Bisnis harus datang dan pergi, kadang sepi. Begitulah romantisme hidup,"
kata Pak Mitro. Pasang surut perdagangan
di restoran ini tidak semulus yang Anda
bayangkan. Mungkin juga karena kenaikan harga pangan. "Saat harga rempah-rempah naik, kita bisa
memasak apa yang ditawarkan kepada pembeli.
Kehidupan ekonomi kemarin dan hari ini sangat
berbeda," katanya.
Kini, anak-anak keluarga
pak Mitro
telah mengikuti jejak orang tuanya, yang juga membuka Rumah Makan Bunga Tanjung
2, sebuah rumah makan dengan nama yang sama dengan
nama orang tuanya. Rumah makan anak-anak pak Mitro memiliki nama yang sama dan terletak strategis di pusat kota dekat kantor kabupaten Sukoharjo. Anak-anak pak
Mitro mungkin pulang pada hari libur dan hari-hari lain untuk pergi ke pasar untuk berbelanja dengan bahan-bahan yang
mereka tawarkan kepada pembeli mereka.
Nyatanya, upaya
itu menunjukkan hasil. Pak Mitro dan istrinya percaya bahwa
meskipun sulit, harus ada lembaga yang membuktikan bahwa
sebagian besar hidup mereka telah dicapai dan diwujudkan.

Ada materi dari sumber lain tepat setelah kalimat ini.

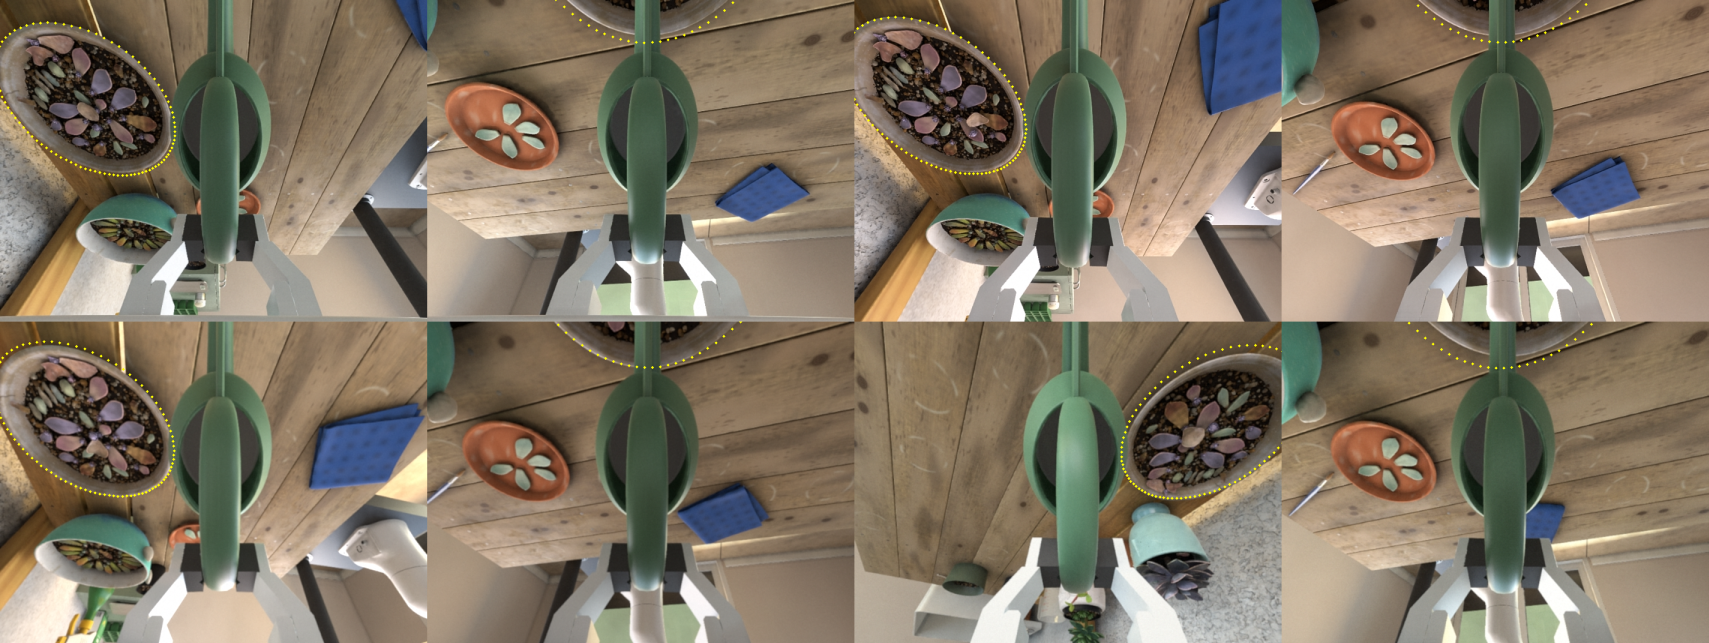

Bahkan, banyak makanan yang datang secara tidak terduga.
Bahwa mereka memiliki cara untuk berterima kasih atas
segala sesuatu yang terjadi dalam hidup mereka. Mimpi yang saya impikan bukan hanya ilusi, tetapi Multan dan Nita
pergi berziarah ke Baitura (Mekkah), salah satu impian mereka, tetapi keduanya
terus berjalan tanpa diduga. Dan orang tua Bu Mitro juga datang.

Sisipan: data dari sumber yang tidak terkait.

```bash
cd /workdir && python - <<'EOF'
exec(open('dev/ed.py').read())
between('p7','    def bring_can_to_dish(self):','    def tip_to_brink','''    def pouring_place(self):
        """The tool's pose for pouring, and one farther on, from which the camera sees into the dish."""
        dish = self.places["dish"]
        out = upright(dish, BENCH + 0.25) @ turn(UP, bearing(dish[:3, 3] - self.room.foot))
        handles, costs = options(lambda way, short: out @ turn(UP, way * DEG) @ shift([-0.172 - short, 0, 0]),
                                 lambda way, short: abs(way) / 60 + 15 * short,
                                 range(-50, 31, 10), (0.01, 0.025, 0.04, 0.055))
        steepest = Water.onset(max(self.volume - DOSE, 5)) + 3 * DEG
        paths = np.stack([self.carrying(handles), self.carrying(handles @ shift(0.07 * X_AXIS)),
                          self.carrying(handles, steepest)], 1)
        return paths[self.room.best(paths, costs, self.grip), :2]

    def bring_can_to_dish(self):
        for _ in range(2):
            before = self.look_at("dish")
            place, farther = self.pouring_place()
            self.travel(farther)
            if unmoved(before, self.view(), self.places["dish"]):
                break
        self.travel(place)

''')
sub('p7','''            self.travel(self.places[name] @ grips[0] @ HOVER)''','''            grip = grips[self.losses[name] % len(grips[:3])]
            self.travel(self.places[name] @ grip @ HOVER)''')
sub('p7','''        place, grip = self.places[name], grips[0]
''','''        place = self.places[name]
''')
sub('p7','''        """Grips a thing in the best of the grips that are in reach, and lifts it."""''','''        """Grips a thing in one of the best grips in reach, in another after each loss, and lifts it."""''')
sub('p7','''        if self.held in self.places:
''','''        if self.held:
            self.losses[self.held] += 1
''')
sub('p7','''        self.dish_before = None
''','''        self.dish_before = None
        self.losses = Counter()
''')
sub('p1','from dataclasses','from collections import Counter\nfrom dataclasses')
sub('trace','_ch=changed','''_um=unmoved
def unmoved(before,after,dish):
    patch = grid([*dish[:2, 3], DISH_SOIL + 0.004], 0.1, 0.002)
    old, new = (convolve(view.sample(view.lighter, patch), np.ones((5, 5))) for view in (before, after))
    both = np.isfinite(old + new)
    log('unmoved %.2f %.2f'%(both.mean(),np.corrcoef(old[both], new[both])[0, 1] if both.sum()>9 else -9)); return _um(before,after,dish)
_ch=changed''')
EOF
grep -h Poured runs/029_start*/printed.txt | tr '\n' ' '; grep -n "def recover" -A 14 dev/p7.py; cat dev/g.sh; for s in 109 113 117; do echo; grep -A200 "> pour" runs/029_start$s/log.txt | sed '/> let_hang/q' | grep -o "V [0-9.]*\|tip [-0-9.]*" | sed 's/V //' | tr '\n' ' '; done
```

Selain itu, pak Mitro dan istrinya sedang
mempertimbangkan untuk berinvestasi di hari tua, menyewa dan membeli rumah kecil yang masuk akal untuk masa pensiun, dan memiliki rumah dan mobil sendiri. Motto dan kata-kata motivasi dari keseharian pak mitro dan bu mitro yang penuh semangat adalah "Tetaplah berusaha dan berdoa selama kita
sehat". kata Pak Mitro. Allah SWT tidak mengubah nasib manusia, melainkan mengubah keadaan itu sendiri (Q.S. 13:11). Ini adalah garis hidup pak Mitro dan bu Mitro. Usaha dan doa harus selalu seimbang dalam hidup ini.